Una de sus mayores fobias eran las cartas y el hecho de tener que responderlas. Sobre su escritorio podía amontonarse cerros de correspondencia, en espera de respuesta. Respuesta que la mayoría de veces nunca llegaba a escribir. Era como si las manos se le paralizaran. Alfredo alguna vez lo vio por largo rato con la pluma en la mano ante el papel intacto, completamente en blanco. Por el año quince a Alfredo se le dio por andar por la casa con una cámara para tratar de sacarle una instantánea a su padre. ¡Imposible! Y es que otra de las fobias de Prada era su propia fotografía. Cada vez que Alfredo "intentaba" enfocarlo con el lente, su padre le hacía mil y un muecas, riendo a más no poder y, claro, el que terminaba con el rostro triste era su hijo al no poder cumplir con su cometido. Pero un día ¡ay, lo logró! Logró sorprenderlo sentado en la mesa del comedor, preparando goma de pegar para sus papeles. Y si de papeles se trata.
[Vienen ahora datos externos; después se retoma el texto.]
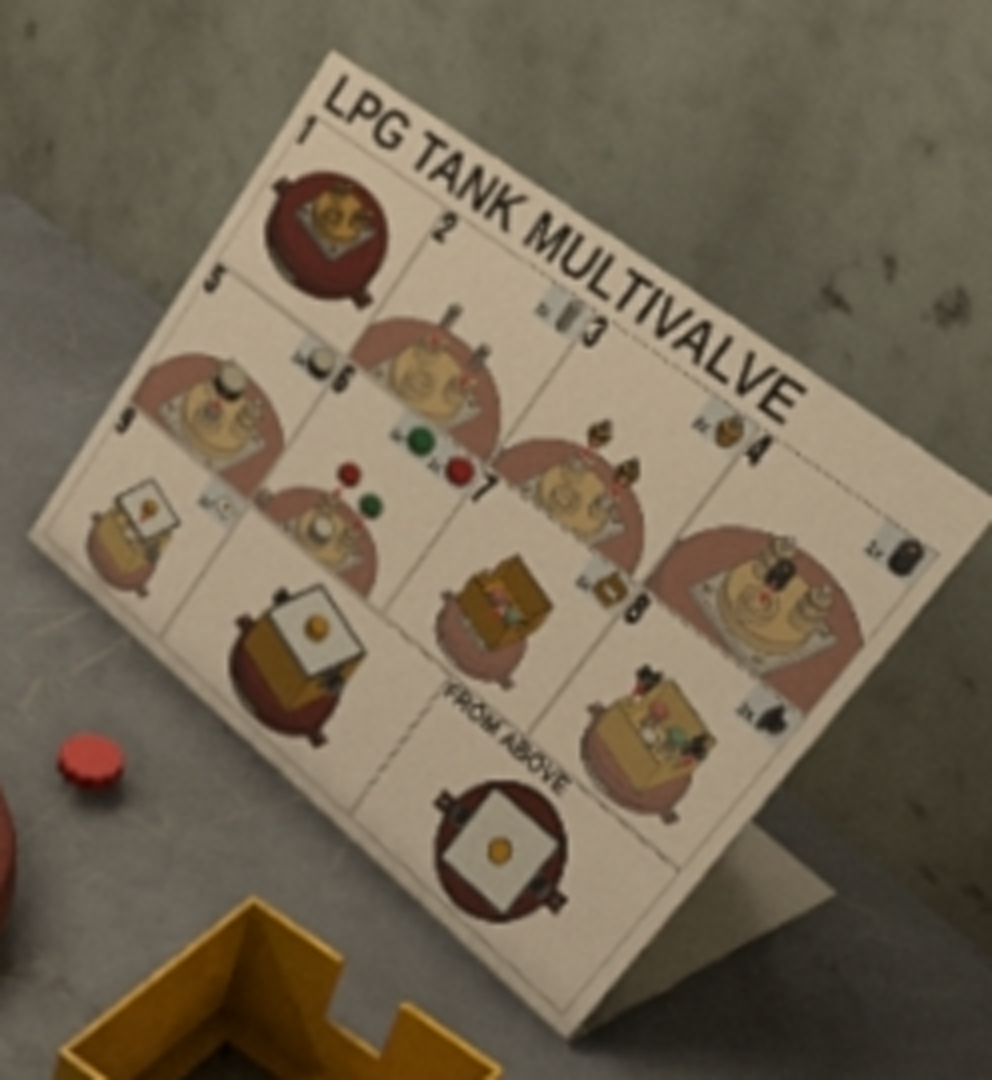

Los libros (cerca de tres mil volúmenes), fueron más que importantes en su vida. Cada uno de ellos era un tesoro. Un tesoro que cuidaba de las fastidiosas polillas que de vez en cuando rondaban las duras tapas. Por eso, cada año, se realizaba la ceremonia de "limpiar los libros". Él mismo preparaba su "polillicida" con una mezcla de kerosene, almidón y otros químicos. Entendía de químicos porque había tratado con ellos hacía muchos años atrás, en sus días de agricultor. El ambiente quedaba oloroso pero eso no importaba. Cuenta Alfredo que verlo coger un libro, era un verdadero placer. Los cogía con el mayor cuidado y respeto. Nunca marcaba una hoja, ni con la línea más tenue de un lápiz.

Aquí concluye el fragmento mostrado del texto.